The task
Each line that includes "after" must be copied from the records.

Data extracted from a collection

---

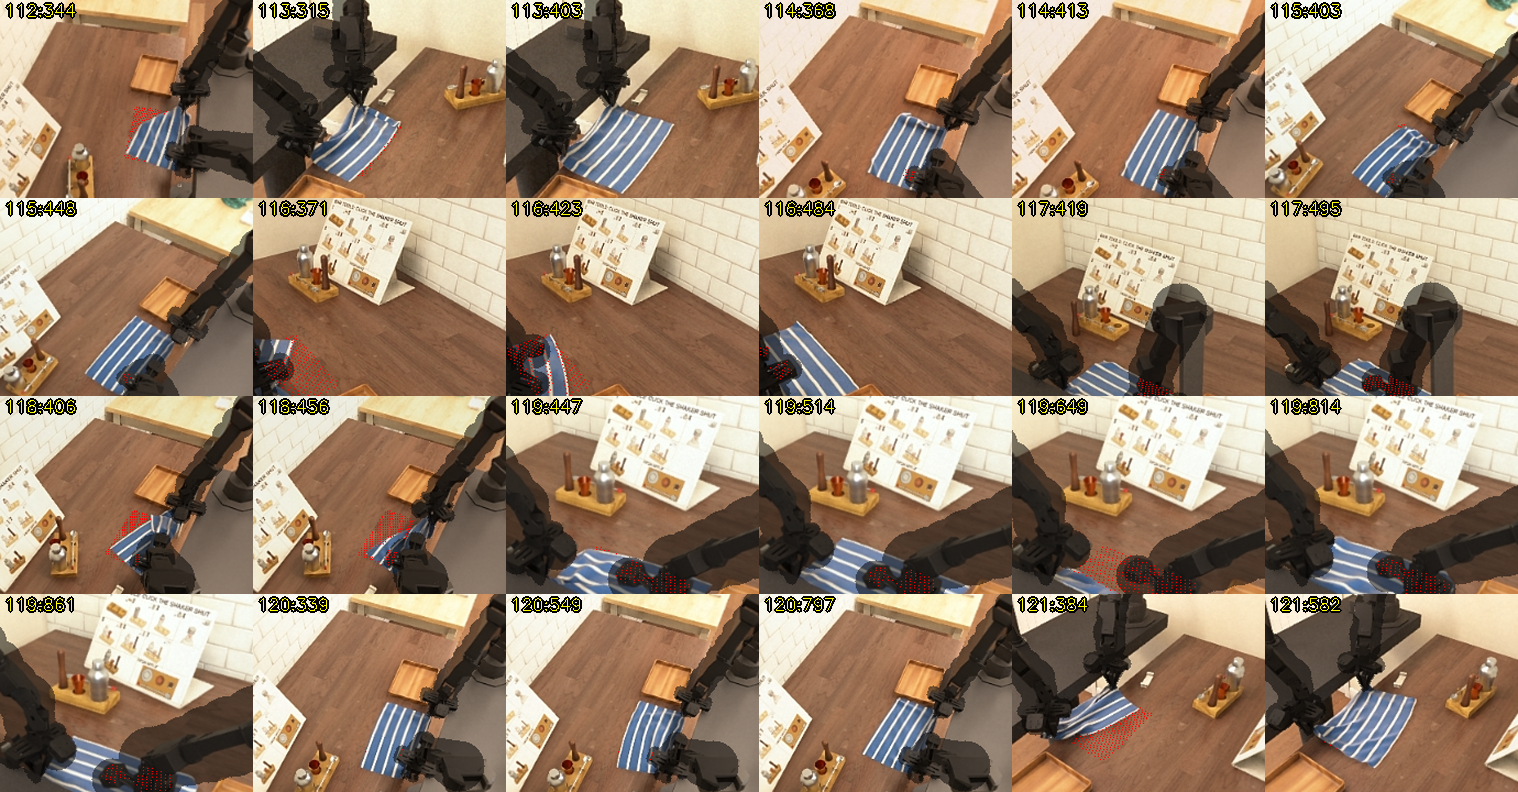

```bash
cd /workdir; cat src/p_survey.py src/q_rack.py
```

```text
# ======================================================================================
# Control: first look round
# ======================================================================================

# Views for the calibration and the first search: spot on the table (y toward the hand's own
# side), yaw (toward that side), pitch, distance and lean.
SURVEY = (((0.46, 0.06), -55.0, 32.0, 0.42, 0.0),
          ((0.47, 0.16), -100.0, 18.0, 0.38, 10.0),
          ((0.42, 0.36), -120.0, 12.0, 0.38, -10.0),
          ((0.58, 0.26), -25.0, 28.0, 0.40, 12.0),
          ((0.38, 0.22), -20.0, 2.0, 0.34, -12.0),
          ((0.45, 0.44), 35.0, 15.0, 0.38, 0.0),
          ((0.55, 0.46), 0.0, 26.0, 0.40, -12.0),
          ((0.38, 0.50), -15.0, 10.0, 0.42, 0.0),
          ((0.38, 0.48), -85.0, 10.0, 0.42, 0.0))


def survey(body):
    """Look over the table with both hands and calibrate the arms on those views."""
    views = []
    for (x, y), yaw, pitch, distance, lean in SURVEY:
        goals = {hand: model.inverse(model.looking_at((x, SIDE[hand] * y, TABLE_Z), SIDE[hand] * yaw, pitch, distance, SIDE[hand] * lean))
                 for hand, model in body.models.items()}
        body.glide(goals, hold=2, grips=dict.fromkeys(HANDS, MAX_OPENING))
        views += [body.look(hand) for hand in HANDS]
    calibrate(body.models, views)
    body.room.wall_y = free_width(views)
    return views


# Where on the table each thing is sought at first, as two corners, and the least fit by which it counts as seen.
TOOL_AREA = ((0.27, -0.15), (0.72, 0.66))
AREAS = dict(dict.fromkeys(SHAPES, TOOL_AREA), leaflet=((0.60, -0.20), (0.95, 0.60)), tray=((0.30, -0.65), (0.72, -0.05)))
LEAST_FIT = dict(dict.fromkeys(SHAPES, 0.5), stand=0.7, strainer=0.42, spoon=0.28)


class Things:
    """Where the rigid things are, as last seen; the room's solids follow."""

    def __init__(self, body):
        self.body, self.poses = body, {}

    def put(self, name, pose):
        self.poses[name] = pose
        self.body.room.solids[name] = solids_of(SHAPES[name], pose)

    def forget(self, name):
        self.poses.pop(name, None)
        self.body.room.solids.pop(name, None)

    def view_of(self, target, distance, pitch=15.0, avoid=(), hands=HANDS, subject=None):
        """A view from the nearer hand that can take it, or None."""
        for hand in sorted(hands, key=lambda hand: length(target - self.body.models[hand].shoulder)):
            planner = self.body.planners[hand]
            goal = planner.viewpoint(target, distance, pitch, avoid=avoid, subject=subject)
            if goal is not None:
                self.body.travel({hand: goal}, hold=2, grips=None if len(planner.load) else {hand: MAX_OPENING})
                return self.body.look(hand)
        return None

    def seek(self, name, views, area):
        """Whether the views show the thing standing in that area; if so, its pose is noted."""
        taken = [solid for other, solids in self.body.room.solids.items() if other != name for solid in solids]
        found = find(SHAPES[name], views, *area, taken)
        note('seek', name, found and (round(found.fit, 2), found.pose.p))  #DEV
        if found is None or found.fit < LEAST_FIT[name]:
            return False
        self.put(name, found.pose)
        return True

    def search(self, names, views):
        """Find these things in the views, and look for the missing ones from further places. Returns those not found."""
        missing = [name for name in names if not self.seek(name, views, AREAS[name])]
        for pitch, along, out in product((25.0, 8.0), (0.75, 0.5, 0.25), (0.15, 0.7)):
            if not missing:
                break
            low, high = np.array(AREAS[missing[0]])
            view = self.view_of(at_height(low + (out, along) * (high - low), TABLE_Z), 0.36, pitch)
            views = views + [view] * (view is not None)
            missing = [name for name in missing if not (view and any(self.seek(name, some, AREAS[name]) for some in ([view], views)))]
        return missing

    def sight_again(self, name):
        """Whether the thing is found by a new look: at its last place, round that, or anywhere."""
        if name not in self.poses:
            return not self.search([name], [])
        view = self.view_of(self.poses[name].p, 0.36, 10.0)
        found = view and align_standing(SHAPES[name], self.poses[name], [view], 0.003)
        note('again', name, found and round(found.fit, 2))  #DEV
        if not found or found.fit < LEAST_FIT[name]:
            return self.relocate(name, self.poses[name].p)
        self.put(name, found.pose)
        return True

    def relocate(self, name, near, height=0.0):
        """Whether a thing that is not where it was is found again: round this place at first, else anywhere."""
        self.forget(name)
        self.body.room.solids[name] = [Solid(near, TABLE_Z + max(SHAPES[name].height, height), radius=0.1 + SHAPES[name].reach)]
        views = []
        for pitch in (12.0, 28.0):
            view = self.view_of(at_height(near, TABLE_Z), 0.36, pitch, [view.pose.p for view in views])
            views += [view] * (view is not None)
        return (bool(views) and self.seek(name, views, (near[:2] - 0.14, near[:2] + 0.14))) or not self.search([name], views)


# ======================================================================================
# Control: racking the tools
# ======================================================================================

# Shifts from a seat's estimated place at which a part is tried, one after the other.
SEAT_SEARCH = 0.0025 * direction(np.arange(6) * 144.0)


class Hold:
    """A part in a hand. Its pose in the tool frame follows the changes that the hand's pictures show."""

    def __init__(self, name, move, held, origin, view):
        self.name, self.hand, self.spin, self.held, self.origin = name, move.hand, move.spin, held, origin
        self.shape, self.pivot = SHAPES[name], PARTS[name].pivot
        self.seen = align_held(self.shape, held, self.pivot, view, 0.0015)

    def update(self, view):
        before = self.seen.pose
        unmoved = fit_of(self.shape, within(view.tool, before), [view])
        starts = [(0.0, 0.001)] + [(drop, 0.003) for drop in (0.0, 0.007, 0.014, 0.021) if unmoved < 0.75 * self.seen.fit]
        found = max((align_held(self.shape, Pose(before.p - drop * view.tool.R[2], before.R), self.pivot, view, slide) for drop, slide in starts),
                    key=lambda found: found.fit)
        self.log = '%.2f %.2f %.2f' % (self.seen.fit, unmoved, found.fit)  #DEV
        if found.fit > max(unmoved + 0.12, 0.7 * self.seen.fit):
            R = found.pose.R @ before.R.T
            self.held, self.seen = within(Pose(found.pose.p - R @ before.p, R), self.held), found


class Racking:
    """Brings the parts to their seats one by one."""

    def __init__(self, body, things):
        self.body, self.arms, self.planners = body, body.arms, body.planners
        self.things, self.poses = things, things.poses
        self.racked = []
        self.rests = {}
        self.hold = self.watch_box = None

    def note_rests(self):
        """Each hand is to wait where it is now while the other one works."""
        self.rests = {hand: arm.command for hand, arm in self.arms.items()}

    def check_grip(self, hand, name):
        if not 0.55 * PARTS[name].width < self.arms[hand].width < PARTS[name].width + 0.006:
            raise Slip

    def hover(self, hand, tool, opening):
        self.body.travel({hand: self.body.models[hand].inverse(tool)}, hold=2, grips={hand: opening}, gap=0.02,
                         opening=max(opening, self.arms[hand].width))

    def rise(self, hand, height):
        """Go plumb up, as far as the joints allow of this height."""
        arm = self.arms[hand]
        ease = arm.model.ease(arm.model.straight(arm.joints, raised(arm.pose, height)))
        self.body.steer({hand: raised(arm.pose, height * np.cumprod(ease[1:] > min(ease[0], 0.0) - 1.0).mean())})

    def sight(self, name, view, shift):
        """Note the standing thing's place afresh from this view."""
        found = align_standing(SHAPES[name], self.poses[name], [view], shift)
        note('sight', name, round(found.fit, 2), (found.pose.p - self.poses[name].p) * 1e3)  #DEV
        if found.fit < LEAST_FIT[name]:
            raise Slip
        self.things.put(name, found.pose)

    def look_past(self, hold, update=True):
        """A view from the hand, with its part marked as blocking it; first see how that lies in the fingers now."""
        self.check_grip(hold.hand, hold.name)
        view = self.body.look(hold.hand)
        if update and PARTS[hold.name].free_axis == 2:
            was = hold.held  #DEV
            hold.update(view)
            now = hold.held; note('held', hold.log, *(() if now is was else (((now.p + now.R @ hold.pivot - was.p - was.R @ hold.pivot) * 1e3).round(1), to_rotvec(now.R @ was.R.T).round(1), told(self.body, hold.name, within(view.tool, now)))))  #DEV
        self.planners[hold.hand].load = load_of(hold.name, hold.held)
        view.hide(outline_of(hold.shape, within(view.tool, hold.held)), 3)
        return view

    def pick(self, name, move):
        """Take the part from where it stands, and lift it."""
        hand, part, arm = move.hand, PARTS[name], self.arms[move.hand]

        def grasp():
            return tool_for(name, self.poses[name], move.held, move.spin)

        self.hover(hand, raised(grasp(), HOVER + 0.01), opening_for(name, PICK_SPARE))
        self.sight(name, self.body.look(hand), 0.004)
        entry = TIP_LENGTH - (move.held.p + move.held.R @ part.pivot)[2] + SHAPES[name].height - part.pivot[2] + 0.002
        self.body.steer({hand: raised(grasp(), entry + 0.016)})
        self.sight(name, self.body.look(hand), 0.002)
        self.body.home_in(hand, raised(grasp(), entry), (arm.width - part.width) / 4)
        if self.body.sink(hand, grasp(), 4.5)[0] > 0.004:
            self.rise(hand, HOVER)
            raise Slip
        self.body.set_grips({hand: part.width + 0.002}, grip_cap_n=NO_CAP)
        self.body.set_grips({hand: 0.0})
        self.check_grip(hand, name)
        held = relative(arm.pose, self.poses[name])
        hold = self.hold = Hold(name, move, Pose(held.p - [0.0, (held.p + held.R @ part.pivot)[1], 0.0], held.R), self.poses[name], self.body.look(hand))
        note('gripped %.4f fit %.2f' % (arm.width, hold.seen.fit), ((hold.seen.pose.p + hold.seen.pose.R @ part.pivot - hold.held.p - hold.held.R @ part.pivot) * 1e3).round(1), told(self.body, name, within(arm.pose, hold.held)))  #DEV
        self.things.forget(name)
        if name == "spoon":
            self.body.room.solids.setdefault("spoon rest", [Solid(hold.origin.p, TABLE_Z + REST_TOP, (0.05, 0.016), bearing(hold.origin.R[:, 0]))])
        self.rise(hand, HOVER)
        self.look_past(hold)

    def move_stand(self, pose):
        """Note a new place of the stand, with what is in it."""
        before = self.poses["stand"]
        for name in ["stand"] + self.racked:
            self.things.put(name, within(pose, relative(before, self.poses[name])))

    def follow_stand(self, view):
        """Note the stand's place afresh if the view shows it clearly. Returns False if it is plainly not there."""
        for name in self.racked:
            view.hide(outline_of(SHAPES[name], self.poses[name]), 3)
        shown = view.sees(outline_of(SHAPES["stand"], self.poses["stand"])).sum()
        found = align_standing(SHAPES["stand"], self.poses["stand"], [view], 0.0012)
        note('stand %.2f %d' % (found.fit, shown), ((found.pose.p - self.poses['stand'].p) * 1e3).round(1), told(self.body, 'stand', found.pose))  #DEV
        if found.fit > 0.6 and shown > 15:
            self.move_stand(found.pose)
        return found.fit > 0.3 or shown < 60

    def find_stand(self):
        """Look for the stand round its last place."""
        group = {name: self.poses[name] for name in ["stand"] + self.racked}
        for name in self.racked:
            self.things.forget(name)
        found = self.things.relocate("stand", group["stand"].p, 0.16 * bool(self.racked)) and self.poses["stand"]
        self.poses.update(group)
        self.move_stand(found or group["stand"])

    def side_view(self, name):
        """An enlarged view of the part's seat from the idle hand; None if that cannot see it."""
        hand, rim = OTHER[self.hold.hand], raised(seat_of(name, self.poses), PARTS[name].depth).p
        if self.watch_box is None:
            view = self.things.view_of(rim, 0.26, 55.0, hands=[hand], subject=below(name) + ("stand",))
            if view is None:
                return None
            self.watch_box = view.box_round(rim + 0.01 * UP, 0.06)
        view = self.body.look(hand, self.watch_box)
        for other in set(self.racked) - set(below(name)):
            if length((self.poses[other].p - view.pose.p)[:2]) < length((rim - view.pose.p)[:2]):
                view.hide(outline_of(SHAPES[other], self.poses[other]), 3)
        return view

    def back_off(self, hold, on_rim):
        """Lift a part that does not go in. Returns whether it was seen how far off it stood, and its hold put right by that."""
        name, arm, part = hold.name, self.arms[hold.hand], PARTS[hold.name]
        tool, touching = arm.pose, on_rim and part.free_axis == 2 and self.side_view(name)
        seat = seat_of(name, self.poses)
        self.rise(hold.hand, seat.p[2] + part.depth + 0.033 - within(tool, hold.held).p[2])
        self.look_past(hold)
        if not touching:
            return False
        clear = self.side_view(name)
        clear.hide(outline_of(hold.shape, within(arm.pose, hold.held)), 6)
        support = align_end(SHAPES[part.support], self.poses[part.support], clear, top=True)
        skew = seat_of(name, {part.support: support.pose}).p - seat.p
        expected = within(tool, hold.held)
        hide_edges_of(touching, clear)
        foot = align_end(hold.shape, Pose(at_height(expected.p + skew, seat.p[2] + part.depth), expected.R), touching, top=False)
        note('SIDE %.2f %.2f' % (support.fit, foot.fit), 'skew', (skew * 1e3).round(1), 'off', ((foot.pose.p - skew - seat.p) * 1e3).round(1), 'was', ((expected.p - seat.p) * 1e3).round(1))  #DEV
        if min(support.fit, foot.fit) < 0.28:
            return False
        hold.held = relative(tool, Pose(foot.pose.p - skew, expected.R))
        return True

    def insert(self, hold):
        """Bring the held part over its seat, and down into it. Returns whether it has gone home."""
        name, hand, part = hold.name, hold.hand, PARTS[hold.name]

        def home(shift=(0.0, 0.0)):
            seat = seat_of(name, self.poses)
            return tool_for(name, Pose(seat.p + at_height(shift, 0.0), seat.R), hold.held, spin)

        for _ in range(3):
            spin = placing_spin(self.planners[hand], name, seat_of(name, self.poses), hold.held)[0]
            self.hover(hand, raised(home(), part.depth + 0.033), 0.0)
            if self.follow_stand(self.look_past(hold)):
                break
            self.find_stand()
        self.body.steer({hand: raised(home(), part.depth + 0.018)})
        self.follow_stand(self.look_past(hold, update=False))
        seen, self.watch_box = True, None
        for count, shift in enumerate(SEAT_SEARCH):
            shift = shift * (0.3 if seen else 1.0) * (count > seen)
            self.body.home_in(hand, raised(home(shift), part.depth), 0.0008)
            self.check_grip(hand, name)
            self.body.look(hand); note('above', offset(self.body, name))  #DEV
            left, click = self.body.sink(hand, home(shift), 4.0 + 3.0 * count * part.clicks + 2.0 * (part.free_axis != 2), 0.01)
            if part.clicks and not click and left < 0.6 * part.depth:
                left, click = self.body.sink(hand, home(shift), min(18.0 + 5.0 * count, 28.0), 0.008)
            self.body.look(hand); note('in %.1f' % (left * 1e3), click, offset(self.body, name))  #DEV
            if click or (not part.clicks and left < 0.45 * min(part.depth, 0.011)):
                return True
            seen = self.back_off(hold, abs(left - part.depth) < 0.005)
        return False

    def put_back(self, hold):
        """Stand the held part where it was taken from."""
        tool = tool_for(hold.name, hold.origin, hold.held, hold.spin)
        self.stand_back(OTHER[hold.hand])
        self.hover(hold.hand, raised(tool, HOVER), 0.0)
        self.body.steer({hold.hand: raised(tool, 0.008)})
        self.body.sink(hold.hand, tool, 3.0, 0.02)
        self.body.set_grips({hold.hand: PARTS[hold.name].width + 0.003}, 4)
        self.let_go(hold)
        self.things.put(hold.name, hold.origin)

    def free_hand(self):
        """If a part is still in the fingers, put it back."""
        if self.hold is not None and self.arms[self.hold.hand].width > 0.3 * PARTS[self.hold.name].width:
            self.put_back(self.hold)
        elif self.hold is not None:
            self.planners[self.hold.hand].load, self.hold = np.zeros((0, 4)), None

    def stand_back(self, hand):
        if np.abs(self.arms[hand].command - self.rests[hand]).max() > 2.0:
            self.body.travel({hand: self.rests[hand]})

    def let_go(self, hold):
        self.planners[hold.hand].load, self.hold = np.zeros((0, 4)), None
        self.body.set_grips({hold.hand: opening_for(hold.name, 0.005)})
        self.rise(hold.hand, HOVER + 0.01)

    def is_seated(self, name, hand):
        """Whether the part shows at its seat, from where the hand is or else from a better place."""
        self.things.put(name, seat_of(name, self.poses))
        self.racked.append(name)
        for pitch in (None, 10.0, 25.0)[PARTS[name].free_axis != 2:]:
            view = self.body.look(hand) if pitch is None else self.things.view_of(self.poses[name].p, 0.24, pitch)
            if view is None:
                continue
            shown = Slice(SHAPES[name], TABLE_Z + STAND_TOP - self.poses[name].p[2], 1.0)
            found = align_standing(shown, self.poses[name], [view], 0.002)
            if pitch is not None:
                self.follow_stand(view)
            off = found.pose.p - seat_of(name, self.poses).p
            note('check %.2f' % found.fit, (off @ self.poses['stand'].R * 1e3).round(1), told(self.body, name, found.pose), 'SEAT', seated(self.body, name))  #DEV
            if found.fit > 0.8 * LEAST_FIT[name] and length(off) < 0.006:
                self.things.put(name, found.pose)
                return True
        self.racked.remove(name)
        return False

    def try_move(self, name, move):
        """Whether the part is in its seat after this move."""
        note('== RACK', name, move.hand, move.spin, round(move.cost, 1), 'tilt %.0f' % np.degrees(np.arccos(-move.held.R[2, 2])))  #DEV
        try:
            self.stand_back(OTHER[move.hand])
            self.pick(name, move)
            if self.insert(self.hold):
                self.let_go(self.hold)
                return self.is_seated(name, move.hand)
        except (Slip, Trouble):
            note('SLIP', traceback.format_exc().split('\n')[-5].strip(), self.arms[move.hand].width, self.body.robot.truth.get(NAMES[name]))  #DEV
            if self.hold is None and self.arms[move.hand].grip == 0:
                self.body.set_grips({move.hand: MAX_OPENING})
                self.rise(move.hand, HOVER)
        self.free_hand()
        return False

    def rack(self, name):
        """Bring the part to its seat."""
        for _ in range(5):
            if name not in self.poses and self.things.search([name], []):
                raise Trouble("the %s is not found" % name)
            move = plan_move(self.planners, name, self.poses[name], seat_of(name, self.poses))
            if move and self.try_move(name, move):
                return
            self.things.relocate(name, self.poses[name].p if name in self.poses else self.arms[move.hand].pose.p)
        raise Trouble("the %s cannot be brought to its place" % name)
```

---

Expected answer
# Shifts from a seat's estimated place at which a part is tried, one after the other.
        """Whether the part is in its seat after this move."""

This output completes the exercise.